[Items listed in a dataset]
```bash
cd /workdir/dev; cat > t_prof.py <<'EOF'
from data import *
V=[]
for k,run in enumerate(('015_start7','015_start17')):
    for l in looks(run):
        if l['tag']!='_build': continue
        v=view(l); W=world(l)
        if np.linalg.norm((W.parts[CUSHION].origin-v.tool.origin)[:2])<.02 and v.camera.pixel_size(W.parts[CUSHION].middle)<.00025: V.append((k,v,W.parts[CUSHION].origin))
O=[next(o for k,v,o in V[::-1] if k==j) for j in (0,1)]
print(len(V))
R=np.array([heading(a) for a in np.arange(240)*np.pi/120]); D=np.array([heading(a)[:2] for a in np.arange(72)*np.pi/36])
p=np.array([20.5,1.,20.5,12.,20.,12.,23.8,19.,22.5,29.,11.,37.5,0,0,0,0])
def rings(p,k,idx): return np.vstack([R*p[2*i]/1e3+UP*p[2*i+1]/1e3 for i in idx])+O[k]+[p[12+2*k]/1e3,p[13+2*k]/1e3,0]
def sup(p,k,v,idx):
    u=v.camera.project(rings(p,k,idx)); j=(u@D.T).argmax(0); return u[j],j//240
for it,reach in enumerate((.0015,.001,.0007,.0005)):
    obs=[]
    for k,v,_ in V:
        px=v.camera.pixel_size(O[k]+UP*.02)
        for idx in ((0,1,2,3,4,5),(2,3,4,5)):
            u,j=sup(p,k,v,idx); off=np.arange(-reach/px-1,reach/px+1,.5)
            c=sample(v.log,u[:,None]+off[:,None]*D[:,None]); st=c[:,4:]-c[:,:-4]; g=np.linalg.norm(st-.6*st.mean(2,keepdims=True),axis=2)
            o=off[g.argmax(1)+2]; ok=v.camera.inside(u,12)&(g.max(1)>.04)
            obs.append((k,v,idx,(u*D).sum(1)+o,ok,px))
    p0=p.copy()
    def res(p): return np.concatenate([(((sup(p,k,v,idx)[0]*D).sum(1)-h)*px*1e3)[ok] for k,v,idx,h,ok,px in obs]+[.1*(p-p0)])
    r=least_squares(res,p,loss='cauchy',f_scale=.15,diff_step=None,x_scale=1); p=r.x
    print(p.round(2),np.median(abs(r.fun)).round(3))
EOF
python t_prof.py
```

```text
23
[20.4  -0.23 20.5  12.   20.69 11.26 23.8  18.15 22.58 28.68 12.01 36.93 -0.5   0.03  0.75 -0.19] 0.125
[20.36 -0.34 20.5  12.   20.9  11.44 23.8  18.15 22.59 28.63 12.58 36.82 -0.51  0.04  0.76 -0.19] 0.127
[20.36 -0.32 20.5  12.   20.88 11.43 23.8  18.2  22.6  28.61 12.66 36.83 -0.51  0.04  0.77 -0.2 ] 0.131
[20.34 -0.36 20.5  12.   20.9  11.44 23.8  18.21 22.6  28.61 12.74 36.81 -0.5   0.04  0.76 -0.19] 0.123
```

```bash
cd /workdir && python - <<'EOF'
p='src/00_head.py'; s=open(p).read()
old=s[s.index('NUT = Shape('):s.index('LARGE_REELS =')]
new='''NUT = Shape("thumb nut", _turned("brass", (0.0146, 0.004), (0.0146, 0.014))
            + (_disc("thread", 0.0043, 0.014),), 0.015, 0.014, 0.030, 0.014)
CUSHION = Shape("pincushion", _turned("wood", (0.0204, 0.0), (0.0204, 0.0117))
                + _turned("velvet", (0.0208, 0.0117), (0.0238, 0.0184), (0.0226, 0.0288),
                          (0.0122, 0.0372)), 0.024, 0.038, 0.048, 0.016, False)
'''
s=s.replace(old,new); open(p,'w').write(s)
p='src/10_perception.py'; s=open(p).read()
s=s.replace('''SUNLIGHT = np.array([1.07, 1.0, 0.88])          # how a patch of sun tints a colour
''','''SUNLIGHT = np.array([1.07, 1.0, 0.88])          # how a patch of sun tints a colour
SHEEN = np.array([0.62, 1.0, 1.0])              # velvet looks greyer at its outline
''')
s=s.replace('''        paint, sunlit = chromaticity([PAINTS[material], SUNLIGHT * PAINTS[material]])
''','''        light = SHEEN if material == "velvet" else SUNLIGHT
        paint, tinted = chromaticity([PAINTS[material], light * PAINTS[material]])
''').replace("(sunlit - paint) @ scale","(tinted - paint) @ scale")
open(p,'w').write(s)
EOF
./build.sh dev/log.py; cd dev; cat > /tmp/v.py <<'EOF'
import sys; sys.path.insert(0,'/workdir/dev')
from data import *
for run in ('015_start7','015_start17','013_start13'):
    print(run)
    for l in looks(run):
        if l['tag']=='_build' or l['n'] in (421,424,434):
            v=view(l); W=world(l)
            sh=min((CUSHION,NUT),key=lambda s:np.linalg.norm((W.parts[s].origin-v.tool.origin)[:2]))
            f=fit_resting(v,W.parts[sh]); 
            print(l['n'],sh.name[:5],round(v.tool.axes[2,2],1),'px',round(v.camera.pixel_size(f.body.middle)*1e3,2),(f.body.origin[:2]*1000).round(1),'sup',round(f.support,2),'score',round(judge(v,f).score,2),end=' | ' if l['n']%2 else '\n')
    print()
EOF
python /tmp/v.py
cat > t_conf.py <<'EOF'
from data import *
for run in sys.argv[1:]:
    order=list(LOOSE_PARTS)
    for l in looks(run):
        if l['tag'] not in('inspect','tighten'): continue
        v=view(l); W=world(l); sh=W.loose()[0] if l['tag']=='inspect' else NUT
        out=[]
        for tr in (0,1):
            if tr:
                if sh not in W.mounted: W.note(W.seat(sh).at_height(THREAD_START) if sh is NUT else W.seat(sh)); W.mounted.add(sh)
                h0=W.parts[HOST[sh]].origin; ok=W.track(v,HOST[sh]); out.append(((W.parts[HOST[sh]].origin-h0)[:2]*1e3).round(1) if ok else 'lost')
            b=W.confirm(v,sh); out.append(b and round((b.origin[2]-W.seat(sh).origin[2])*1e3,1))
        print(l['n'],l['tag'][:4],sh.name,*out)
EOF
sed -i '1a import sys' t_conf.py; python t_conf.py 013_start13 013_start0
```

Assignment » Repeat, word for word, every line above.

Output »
```bash
cd /workdir/dev; cat > t_prof.py <<'EOF'
from data import *
V=[]
for k,run in enumerate(('015_start7','015_start17')):
    for l in looks(run):
        if l['tag']!='_build': continue
        v=view(l); W=world(l)
        if np.linalg.norm((W.parts[CUSHION].origin-v.tool.origin)[:2])<.02 and v.camera.pixel_size(W.parts[CUSHION].middle)<.00025: V.append((k,v,W.parts[CUSHION].origin))
O=[next(o for k,v,o in V[::-1] if k==j) for j in (0,1)]
print(len(V))
R=np.array([heading(a) for a in np.arange(240)*np.pi/120]); D=np.array([heading(a)[:2] for a in np.arange(72)*np.pi/36])
p=np.array([20.5,1.,20.5,12.,20.,12.,23.8,19.,22.5,29.,11.,37.5,0,0,0,0])
def rings(p,k,idx): return np.vstack([R*p[2*i]/1e3+UP*p[2*i+1]/1e3 for i in idx])+O[k]+[p[12+2*k]/1e3,p[13+2*k]/1e3,0]
def sup(p,k,v,idx):
    u=v.camera.project(rings(p,k,idx)); j=(u@D.T).argmax(0); return u[j],j//240
for it,reach in enumerate((.0015,.001,.0007,.0005)):
    obs=[]
    for k,v,_ in V:
        px=v.camera.pixel_size(O[k]+UP*.02)
        for idx in ((0,1,2,3,4,5),(2,3,4,5)):
            u,j=sup(p,k,v,idx); off=np.arange(-reach/px-1,reach/px+1,.5)
            c=sample(v.log,u[:,None]+off[:,None]*D[:,None]); st=c[:,4:]-c[:,:-4]; g=np.linalg.norm(st-.6*st.mean(2,keepdims=True),axis=2)
            o=off[g.argmax(1)+2]; ok=v.camera.inside(u,12)&(g.max(1)>.04)
            obs.append((k,v,idx,(u*D).sum(1)+o,ok,px))
    p0=p.copy()
    def res(p): return np.concatenate([(((sup(p,k,v,idx)[0]*D).sum(1)-h)*px*1e3)[ok] for k,v,idx,h,ok,px in obs]+[.1*(p-p0)])
    r=least_squares(res,p,loss='cauchy',f_scale=.15,diff_step=None,x_scale=1); p=r.x
    print(p.round(2),np.median(abs(r.fun)).round(3))
EOF
python t_prof.py
```

```text
23
[20.4  -0.23 20.5  12.   20.69 11.26 23.8  18.15 22.58 28.68 12.01 36.93 -0.5   0.03  0.75 -0.19] 0.125
[20.36 -0.34 20.5  12.   20.9  11.44 23.8  18.15 22.59 28.63 12.58 36.82 -0.51  0.04  0.76 -0.19] 0.127
[20.36 -0.32 20.5  12.   20.88 11.43 23.8  18.2  22.6  28.61 12.66 36.83 -0.51  0.04  0.77 -0.2 ] 0.131
[20.34 -0.36 20.5  12.   20.9  11.44 23.8  18.21 22.6  28.61 12.74 36.81 -0.5   0.04  0.76 -0.19] 0.123
```

```bash
cd /workdir && python - <<'EOF'
p='src/00_head.py'; s=open(p).read()
old=s[s.index('NUT = Shape('):s.index('LARGE_REELS =')]
new='''NUT = Shape("thumb nut", _turned("brass", (0.0146, 0.004), (0.0146, 0.014))
            + (_disc("thread", 0.0043, 0.014),), 0.015, 0.014, 0.030, 0.014)
CUSHION = Shape("pincushion", _turned("wood", (0.0204, 0.0), (0.0204, 0.0117))
                + _turned("velvet", (0.0208, 0.0117), (0.0238, 0.0184), (0.0226, 0.0288),
                          (0.0122, 0.0372)), 0.024, 0.038, 0.048, 0.016, False)
'''
s=s.replace(old,new); open(p,'w').write(s)
p='src/10_perception.py'; s=open(p).read()
s=s.replace('''SUNLIGHT = np.array([1.07, 1.0, 0.88])          # how a patch of sun tints a colour
''','''SUNLIGHT = np.array([1.07, 1.0, 0.88])          # how a patch of sun tints a colour
SHEEN = np.array([0.62, 1.0, 1.0])              # velvet looks greyer at its outline
''')
s=s.replace('''        paint, sunlit = chromaticity([PAINTS[material], SUNLIGHT * PAINTS[material]])
''','''        light = SHEEN if material == "velvet" else SUNLIGHT
        paint, tinted = chromaticity([PAINTS[material], light * PAINTS[material]])
''').replace("(sunlit - paint) @ scale","(tinted - paint) @ scale")
open(p,'w').write(s)
EOF
./build.sh dev/log.py; cd dev; cat > /tmp/v.py <<'EOF'
import sys; sys.path.insert(0,'/workdir/dev')
from data import *
for run in ('015_start7','015_start17','013_start13'):
    print(run)
    for l in looks(run):
        if l['tag']=='_build' or l['n'] in (421,424,434):
            v=view(l); W=world(l)
            sh=min((CUSHION,NUT),key=lambda s:np.linalg.norm((W.parts[s].origin-v.tool.origin)[:2]))
            f=fit_resting(v,W.parts[sh]); 
            print(l['n'],sh.name[:5],round(v.tool.axes[2,2],1),'px',round(v.camera.pixel_size(f.body.middle)*1e3,2),(f.body.origin[:2]*1000).round(1),'sup',round(f.support,2),'score',round(judge(v,f).score,2),end=' | ' if l['n']%2 else '\n')
    print()
EOF
python /tmp/v.py
cat > t_conf.py <<'EOF'
from data import *
for run in sys.argv[1:]:
    order=list(LOOSE_PARTS)
    for l in looks(run):
        if l['tag'] not in('inspect','tighten'): continue
        v=view(l); W=world(l); sh=W.loose()[0] if l['tag']=='inspect' else NUT
        out=[]
        for tr in (0,1):
            if tr:
                if sh not in W.mounted: W.note(W.seat(sh).at_height(THREAD_START) if sh is NUT else W.seat(sh)); W.mounted.add(sh)
                h0=W.parts[HOST[sh]].origin; ok=W.track(v,HOST[sh]); out.append(((W.parts[HOST[sh]].origin-h0)[:2]*1e3).round(1) if ok else 'lost')
            b=W.confirm(v,sh); out.append(b and round((b.origin[2]-W.seat(sh).origin[2])*1e3,1))
        print(l['n'],l['tag'][:4],sh.name,*out)
EOF
sed -i '1a import sys' t_conf.py; python t_conf.py 013_start13 013_start0
```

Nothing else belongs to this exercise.